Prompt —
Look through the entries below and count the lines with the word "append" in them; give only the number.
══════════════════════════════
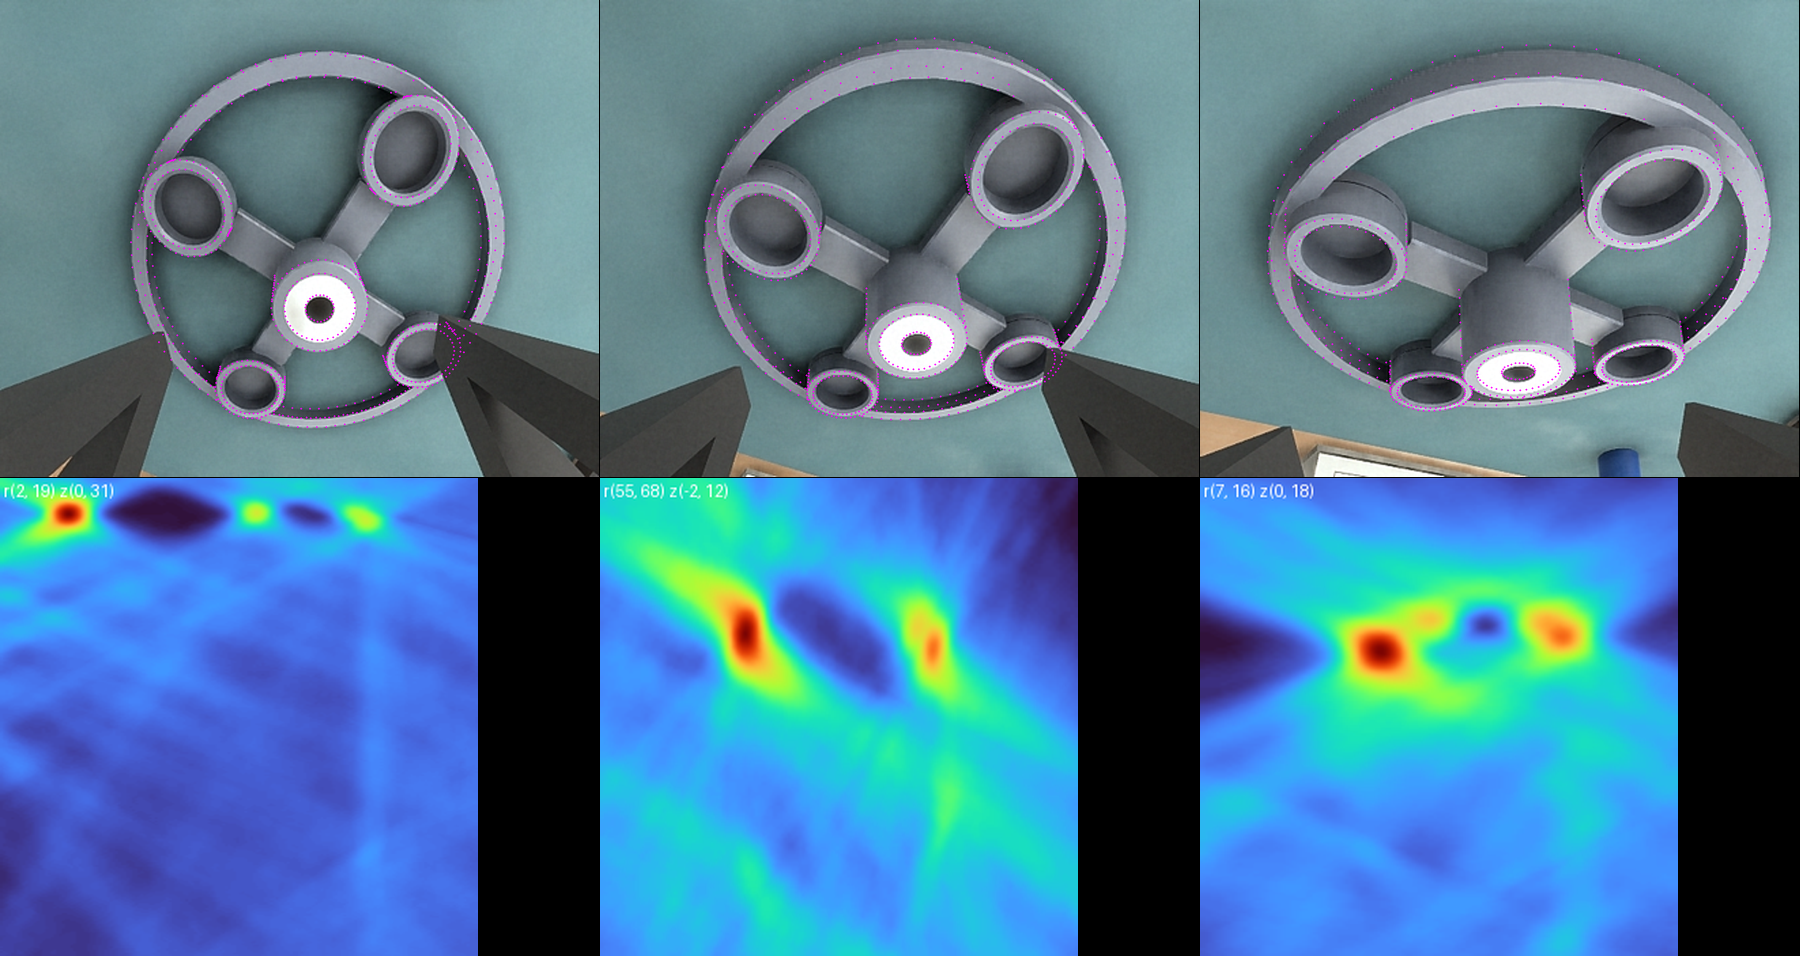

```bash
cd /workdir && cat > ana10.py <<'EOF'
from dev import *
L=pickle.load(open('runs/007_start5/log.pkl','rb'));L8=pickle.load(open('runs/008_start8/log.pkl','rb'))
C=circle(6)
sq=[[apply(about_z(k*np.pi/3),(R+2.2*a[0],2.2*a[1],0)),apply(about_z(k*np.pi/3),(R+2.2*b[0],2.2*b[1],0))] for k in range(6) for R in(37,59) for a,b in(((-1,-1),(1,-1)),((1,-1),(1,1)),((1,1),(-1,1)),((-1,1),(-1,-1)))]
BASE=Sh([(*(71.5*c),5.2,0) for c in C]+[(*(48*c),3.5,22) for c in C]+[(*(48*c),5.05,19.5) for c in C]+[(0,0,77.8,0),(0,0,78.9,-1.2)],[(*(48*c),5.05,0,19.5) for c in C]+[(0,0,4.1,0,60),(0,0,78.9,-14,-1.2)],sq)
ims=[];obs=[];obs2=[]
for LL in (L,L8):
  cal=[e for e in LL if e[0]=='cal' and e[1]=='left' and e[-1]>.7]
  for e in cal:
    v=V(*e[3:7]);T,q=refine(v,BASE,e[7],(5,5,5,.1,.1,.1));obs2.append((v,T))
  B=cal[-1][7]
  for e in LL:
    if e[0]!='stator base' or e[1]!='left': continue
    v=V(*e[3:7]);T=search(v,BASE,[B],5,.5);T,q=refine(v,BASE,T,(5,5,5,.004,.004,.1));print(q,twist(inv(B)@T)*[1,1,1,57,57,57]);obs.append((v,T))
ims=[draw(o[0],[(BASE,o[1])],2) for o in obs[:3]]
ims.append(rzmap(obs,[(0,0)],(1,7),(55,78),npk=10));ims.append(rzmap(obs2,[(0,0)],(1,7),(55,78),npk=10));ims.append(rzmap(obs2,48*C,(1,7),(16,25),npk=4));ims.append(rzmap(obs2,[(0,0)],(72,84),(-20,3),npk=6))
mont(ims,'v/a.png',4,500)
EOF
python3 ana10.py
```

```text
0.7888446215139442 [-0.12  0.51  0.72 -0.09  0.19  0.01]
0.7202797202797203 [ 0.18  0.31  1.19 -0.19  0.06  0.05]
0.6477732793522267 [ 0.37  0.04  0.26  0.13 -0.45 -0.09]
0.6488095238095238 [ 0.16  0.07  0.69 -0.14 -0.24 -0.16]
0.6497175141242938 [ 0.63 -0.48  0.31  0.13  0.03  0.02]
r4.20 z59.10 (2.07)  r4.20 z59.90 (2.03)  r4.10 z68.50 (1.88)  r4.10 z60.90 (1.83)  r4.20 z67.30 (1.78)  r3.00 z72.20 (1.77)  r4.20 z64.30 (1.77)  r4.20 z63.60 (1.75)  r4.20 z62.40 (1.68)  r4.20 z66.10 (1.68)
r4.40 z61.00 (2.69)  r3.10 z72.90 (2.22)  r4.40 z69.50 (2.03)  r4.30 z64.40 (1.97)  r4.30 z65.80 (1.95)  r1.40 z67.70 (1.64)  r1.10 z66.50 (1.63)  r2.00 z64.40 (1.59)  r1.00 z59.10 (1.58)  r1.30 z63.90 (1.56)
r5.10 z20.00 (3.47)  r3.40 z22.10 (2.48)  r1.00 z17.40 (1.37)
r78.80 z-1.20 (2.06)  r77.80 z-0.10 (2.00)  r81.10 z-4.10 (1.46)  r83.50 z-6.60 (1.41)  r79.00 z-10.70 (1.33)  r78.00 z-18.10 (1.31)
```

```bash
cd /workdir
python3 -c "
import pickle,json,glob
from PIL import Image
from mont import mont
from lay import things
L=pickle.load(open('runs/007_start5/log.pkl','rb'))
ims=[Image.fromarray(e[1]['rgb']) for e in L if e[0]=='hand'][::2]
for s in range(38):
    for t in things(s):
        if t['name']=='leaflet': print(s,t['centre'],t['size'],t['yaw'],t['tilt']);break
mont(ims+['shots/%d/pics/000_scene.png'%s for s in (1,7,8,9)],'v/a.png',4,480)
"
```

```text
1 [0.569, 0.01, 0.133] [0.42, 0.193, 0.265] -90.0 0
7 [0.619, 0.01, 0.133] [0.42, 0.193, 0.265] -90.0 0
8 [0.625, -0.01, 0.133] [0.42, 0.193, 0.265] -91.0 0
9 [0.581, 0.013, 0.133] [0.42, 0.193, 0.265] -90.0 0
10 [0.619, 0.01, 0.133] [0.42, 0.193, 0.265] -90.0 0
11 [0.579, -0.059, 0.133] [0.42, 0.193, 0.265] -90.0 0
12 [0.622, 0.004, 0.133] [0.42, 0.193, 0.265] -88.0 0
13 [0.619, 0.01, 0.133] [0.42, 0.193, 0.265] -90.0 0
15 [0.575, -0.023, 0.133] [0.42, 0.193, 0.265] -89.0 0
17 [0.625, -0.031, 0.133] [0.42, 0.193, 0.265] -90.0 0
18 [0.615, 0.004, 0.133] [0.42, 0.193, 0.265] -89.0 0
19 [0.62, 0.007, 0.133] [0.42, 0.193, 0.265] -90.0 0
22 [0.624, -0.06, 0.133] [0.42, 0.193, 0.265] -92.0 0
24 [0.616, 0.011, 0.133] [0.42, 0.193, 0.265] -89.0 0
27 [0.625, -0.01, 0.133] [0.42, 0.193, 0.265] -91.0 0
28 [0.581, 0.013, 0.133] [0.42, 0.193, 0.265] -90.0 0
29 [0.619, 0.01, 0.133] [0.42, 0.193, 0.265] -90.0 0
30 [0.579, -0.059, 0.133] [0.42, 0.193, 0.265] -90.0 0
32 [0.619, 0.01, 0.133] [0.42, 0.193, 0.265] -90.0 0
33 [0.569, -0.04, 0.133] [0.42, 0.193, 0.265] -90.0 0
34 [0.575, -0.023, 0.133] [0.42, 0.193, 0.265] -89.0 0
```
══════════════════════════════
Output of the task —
3